Above I said that in a catch block the frames leading up to the throw are no longer available on the stack. Technically, they’re still on the stack (the stack isn’t really “unwound” until you leave the catch block), but the frame pointer has been reset to point to the frame of the catch block (so that locals are available, etc.). This is true for native code as well, but powerful low-level debuggers like WinDbg allow you to switch the current context to that where an exception was thrown (.cxr command in windbg) if you have the CONTEXT pointer (which might even be saved into the dump for you – which you can access with .ecxr). An additional complication with managed code is that once the frame pointer has been reset, we no longer report any “roots”on the stack to the GC, so if a collection occurs there may actually be garbage pointers on (or available from) that masked portion of the stack. So it’s not a simple feature to expose some way to see the callstack starting from the throw site (unless we disabled inspection all locals and arguments, or allowed it to fail unpredictably). We’ve toyed with ideas for relaxing this in the CLR, but there won’t be any improvements here in CLR v4.

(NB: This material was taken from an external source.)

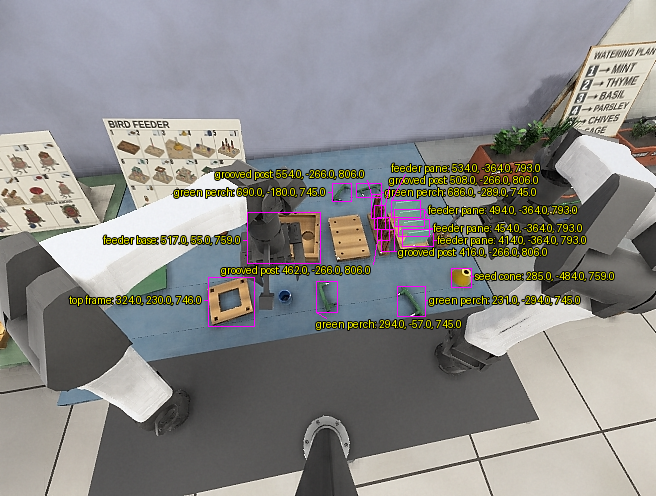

[Update] One other detail to be aware of with this approach is that the StackTrace in the Exception object is filled in by the CLR on the first pass, and so when your filter is hit the Exception’s stack trace will only contain the frames above the function with the try block on the stack (just as if the exception had been caught at that point). If you’re replacing catch blocks with filters then this shouldn’t be surprising. But if you’re sprinking filters in places that used to just let exceptions bubble up, then you might be surprised that there’s not more details in the Exception’s StackTrace. But the most important thing is that the full stack trace (with access to locals, etc.) is available on the thread, so in most situations what’s stored inside the Exception object in a dump shouldn’t really matter.

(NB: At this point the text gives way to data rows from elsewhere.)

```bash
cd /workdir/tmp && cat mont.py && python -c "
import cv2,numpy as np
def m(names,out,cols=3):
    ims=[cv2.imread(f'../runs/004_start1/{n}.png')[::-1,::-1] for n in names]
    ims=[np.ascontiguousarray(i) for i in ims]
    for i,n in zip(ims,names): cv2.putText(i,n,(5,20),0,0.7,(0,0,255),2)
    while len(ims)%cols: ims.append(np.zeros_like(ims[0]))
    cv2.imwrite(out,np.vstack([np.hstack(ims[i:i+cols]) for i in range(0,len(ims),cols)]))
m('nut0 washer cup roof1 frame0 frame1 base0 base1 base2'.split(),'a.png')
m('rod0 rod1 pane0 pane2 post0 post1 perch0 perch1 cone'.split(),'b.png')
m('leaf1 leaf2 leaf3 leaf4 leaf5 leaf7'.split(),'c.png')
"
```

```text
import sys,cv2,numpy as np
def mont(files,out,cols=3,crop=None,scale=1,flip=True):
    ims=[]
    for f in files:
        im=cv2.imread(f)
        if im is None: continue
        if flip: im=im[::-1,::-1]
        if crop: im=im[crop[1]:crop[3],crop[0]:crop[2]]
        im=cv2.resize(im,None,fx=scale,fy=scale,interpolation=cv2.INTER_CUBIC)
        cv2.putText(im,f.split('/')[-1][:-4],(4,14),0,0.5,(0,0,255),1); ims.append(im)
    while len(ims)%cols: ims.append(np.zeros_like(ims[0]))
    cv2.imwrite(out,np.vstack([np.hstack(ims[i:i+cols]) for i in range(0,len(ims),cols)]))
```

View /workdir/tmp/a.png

At the PDC this year I learned that this general class of problems (error reporting / logging in the face of exceptions) is something that many customers are very interested in. I don’t think we’ve got a ton of great documentation on this today. Going forward, you should expect to see more documentation, blog entries and new features from the CLR team in this area. Feel free to let me know if there’s anything in particular you’d like to know more about.